ジークは、前に歩み出てソフィアの肩に手を置くと、その耳元で囁く。
「ソフィア。良くやった」
ソフィアは猫撫で声で答える。
「ジーク様……」
ジークは、アルムフェルトに告げる。
「私の妻を寝床に連れて行くとは、聞き捨てならないな。……貴様、斬られたいのか?」
アルムフェルトは、ジークをジロリと睨む。
「私の妻だと!? ……くっ! こちらの美女は、既に人妻であったか!」
アルムフェルトは、顎に手を当てて考えながらチラチラと横目でソフィアを見て、ブツブツと独り言を呟く。

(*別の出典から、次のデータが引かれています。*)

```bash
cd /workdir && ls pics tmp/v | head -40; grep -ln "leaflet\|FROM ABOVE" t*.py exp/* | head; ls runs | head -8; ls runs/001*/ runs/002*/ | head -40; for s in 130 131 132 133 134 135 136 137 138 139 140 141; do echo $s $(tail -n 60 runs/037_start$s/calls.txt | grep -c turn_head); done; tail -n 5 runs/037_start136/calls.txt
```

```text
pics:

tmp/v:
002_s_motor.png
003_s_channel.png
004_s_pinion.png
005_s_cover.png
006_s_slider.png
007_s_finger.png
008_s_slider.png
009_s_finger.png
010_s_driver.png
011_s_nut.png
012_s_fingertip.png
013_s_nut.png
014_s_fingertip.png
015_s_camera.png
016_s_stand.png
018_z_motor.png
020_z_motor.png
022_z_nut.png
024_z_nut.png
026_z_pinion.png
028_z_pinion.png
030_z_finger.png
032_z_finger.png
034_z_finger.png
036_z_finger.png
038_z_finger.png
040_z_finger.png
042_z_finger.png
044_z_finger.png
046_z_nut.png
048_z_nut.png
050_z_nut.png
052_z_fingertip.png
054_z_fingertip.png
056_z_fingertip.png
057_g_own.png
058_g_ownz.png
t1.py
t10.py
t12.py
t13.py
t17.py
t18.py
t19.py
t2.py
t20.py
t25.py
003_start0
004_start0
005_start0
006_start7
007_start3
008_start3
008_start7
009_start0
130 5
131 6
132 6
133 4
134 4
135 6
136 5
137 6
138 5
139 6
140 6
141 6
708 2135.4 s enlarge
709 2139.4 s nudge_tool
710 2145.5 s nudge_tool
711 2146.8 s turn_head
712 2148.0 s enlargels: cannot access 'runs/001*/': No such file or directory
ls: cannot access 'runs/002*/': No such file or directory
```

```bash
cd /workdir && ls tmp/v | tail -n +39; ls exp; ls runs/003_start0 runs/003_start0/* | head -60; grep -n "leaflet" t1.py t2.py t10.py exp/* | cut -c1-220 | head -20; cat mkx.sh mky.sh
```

「ふむ。……だが、人妻というのも悪く無い。……他人の妻を味見してみたいとも思う。……問題は、どうやって口説いてベッドに連れ込むかだな。うん」
考えがまとまったアルムフェルトはジークを指差して告げる。
「まさか、お前。こちらの美女の夫か?」
ジークは即答する。
「いかにも。私は、バレンシュテット帝国皇太子 ジークフリート・ヘーゲル・フォン・バレンシュテットだ」
アルムフェルトは、再び大げさな身振り手振りをしながら叫び出す。
「貴様ぁ! 夫ということは、こちらの美女と毎晩、あ~んなことも、こ~んなことも、しているというのかぁ!? 許さん! 許さんぞぉ~!」
ジークは、呆れたように答える。
「……それは好きに妄想しろ」
側近の士官はアルムフェルトに耳打ちする。
「王太子殿下。相手は、飛竜に竜騎士と上級騎士です。こちらは戦力的に勝ち目がありません。……ここは退いた方がよろしいかと」
アルムフェルトは、ジークを指差すと悔しそうに捨て台詞を吐く。
「くそっ! 貴様、覚えていろ! ……者共、退くぞ!」
アルムフェルトは、ジークたちに捨て台詞を吐くと、スベリエ軍部隊を引き連れて礼拝堂から逃げるように去って行った。